Obediently I rise from my chair and curtsey low. “I thank you,” I say. “This means everything to me.”

“I shall be a just king,” he says, looking at my father. “I would want no Englishman to suffer for my coming to my throne.”

My father makes a visible effort to silence his reply that some of us have suffered already.

“More wine?” My mother interrupts him swiftly. “Your Grace? Husband?”

“No, I must go,” the king says. “We are mustering troops all over Northamptonshire and equipping them.” He pushes back his chair and we all-my father and brothers, my mother and sisters and I-bob up like puppets to stand as he stands. “Will you show me around the garden before I leave, Lady Elizabeth?”

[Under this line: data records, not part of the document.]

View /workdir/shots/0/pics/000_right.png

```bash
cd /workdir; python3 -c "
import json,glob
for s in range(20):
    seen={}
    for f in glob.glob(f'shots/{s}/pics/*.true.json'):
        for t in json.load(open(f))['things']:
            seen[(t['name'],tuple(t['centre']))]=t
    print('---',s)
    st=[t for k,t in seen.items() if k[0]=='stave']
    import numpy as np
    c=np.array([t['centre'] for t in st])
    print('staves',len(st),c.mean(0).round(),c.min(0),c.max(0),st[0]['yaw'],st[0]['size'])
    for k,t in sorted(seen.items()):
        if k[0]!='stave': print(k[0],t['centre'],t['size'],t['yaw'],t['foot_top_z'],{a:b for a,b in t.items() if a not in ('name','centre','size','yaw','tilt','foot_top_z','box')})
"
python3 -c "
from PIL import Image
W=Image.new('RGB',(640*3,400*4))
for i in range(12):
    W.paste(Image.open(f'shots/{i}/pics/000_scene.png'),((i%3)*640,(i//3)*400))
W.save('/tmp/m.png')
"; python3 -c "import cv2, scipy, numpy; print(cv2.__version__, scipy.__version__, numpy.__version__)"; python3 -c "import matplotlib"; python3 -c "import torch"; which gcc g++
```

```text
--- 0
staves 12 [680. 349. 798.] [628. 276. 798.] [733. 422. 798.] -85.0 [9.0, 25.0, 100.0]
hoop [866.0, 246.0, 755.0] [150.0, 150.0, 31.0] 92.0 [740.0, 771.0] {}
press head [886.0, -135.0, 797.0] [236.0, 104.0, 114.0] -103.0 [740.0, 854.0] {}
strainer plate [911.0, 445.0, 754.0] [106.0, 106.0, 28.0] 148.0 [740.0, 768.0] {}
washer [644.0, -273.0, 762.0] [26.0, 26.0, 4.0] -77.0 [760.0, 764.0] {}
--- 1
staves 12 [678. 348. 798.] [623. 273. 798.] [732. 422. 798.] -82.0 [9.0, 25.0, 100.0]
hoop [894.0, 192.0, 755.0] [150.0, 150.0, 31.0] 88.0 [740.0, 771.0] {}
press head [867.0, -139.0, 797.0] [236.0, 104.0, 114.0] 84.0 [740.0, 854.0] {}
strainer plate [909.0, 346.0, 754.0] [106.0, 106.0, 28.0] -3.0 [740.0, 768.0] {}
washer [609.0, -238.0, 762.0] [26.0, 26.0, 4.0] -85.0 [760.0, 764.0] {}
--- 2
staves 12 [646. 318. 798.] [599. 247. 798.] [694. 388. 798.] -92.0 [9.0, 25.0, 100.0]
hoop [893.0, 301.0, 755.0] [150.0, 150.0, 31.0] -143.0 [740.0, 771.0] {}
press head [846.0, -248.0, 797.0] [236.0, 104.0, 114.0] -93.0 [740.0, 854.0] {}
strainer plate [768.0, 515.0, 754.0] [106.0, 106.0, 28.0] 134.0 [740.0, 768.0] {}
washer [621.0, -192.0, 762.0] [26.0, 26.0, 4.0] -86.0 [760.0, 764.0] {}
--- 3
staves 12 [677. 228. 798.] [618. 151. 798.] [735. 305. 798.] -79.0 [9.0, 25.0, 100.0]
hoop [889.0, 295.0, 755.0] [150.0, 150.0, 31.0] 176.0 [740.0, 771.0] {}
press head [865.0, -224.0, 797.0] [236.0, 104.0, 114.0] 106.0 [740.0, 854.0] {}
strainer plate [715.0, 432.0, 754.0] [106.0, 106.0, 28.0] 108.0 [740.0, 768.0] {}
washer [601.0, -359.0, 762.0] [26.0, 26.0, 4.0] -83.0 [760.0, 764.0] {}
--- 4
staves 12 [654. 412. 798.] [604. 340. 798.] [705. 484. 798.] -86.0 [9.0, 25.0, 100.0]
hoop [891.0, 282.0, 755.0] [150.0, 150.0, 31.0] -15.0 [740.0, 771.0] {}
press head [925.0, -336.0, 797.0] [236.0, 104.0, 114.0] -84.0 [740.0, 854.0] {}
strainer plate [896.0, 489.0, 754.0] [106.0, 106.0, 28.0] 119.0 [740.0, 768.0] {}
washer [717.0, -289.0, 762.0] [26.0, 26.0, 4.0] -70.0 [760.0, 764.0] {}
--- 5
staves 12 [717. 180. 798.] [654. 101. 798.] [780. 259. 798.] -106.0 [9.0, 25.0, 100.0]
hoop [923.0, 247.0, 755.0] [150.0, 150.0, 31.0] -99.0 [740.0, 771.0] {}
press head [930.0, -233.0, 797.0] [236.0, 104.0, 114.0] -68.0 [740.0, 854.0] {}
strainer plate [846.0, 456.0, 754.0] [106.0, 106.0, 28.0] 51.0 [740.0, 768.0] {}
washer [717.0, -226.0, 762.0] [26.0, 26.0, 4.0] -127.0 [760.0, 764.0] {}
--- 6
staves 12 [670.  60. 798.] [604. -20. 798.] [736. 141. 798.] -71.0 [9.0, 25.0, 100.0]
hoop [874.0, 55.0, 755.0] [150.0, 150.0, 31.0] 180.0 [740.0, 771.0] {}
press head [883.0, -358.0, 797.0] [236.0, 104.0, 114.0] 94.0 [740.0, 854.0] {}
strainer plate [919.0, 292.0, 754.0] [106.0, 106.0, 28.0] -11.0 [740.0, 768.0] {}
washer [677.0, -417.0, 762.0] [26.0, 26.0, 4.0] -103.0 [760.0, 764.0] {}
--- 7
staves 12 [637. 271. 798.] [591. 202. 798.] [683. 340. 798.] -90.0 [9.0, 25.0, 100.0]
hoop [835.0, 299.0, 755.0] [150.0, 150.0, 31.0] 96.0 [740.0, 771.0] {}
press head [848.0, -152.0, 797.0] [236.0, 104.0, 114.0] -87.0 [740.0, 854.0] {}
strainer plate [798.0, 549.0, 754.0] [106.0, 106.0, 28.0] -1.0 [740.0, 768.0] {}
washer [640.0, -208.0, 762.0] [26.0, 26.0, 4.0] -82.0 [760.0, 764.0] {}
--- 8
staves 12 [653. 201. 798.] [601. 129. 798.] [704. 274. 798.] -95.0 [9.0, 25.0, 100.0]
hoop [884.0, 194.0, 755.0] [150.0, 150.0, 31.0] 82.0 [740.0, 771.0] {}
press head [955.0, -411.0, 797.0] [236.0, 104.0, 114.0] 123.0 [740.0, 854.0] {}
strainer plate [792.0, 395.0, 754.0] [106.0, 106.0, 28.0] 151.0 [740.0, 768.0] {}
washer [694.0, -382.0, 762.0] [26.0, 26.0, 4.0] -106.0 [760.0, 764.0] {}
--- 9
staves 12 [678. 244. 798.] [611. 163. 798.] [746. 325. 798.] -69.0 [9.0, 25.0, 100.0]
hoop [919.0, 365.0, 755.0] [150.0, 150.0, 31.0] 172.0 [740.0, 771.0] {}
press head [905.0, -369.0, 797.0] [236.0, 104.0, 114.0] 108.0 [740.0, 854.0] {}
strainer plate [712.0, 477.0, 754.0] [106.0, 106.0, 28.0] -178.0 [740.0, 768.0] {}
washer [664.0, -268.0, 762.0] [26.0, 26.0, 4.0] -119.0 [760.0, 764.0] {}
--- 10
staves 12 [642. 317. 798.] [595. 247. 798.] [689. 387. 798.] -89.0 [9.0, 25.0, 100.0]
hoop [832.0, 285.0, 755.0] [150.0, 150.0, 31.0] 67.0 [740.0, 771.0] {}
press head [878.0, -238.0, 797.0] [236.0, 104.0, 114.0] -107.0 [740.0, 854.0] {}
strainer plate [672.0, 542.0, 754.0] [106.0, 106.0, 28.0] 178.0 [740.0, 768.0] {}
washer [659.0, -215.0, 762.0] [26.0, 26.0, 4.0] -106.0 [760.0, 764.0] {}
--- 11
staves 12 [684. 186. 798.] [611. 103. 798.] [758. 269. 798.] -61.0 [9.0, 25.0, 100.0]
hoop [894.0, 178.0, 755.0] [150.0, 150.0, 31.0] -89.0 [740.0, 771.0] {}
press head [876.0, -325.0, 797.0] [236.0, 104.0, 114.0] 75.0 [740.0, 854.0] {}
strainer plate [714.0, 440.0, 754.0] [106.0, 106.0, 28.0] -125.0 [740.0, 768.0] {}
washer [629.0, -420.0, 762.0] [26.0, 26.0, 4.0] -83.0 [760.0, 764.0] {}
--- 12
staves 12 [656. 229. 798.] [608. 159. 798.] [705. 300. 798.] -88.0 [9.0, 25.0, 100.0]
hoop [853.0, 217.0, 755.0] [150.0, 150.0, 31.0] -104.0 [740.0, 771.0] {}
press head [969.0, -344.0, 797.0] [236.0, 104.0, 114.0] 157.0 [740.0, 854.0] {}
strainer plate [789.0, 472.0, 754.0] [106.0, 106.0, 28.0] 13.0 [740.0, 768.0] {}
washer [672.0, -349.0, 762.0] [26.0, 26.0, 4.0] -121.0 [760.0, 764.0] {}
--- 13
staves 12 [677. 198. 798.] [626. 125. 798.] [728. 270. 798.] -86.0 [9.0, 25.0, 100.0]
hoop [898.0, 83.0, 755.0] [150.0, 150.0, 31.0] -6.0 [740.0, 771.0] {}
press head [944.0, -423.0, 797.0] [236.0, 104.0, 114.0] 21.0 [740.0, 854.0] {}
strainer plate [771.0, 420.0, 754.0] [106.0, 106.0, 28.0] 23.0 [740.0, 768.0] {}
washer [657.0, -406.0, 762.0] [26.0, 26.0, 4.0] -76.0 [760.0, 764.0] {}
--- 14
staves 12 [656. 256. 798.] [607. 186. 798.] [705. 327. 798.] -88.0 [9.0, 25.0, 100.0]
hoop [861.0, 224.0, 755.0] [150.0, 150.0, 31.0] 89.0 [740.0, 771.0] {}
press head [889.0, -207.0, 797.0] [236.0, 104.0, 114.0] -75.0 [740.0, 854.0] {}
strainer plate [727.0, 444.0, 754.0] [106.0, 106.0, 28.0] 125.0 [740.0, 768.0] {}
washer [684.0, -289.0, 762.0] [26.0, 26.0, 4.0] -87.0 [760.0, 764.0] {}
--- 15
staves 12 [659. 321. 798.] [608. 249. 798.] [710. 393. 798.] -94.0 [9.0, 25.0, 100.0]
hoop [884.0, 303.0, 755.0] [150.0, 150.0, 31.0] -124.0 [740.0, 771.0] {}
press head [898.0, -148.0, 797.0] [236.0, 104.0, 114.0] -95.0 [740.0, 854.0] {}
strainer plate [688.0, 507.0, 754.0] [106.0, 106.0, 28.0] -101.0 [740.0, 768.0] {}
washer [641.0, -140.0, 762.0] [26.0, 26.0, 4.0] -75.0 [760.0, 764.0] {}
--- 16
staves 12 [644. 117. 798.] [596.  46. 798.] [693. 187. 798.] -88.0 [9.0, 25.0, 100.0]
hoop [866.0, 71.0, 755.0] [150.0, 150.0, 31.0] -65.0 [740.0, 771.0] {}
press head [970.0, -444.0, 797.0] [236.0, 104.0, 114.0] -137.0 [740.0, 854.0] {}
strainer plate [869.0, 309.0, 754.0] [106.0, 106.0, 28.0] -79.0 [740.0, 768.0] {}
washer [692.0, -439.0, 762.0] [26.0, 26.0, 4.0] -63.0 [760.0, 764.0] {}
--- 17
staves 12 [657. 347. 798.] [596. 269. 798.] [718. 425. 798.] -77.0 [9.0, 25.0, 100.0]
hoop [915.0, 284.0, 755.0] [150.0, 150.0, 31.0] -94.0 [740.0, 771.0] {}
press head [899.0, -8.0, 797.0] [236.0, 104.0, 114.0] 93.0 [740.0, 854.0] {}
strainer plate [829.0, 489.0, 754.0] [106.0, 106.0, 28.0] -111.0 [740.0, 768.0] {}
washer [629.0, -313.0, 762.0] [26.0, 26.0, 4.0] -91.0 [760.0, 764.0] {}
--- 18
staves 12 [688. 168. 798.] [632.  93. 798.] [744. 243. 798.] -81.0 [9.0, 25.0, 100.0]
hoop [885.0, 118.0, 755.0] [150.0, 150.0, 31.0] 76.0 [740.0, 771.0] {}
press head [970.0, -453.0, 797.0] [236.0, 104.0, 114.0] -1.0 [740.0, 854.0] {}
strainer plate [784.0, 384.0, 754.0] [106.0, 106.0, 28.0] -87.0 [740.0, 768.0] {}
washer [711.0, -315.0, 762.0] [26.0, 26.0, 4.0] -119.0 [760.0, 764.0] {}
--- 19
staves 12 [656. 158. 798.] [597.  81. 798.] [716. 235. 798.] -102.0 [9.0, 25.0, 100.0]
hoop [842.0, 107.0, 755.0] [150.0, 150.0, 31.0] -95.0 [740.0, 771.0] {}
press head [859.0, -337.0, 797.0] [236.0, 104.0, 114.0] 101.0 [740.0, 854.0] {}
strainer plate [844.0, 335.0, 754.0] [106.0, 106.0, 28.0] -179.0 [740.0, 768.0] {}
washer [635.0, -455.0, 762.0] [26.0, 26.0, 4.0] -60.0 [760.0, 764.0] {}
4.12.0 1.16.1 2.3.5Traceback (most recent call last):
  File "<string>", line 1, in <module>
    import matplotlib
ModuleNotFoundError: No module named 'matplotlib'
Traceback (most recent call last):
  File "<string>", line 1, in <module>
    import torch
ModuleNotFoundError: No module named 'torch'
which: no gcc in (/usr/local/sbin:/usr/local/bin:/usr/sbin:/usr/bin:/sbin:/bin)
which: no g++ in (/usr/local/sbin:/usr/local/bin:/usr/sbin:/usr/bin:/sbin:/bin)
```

“I shall be honored,” I say.

My father opens his mouth to offer his company, but my mother says quickly, “Yes, do go, Elizabeth,” and the two of us slip from the room without a companion.

It is as warm as summer as we come from the darkness of the hall, and he offers me his arm and we walk down the steps to the garden, arms linked, in silence. I take the path around the little knot garden and we wind our way, looking at the trim hedges and the neat white stones; but I see nothing. He gathers my hand a little closer under his arm and I feel the warmth of his body. The lavender is coming into flower, and I can smell the scent, sweet as orange blossom, sharp as lemons.

“I have only a little time,” he says. “Somerset and Percy are mustering against me. Henry himself will come out of his castle and lead his army if he is in his right mind and can command. Poor soul, they tell me he is in his wits now, but he could lose them again at any moment. The queen must be planning to land an army of Frenchmen in their support and we will have to face the power of France on English soil.”

“I shall pray for you,” I say.

“Death is near us all,” he says seriously. “But it is a constant companion to a king come to his crown through the battlefield, and now riding out to fight again.”

He pauses, and I stop with him. It is very quiet but for a single bird singing. His face is grave. “May I send a page boy to bring you to me tonight?” he asks quietly. “I have a longing for you, Lady Elizabeth Grey, that I have never felt for any woman before. Will you come to me? I ask it not as a king, and not even as a soldier who might die in battle, but as a simple man to the most beautiful woman he has ever seen. Come to me, I beg you, come to me. It could be my last wish. Will you come to me tonight?”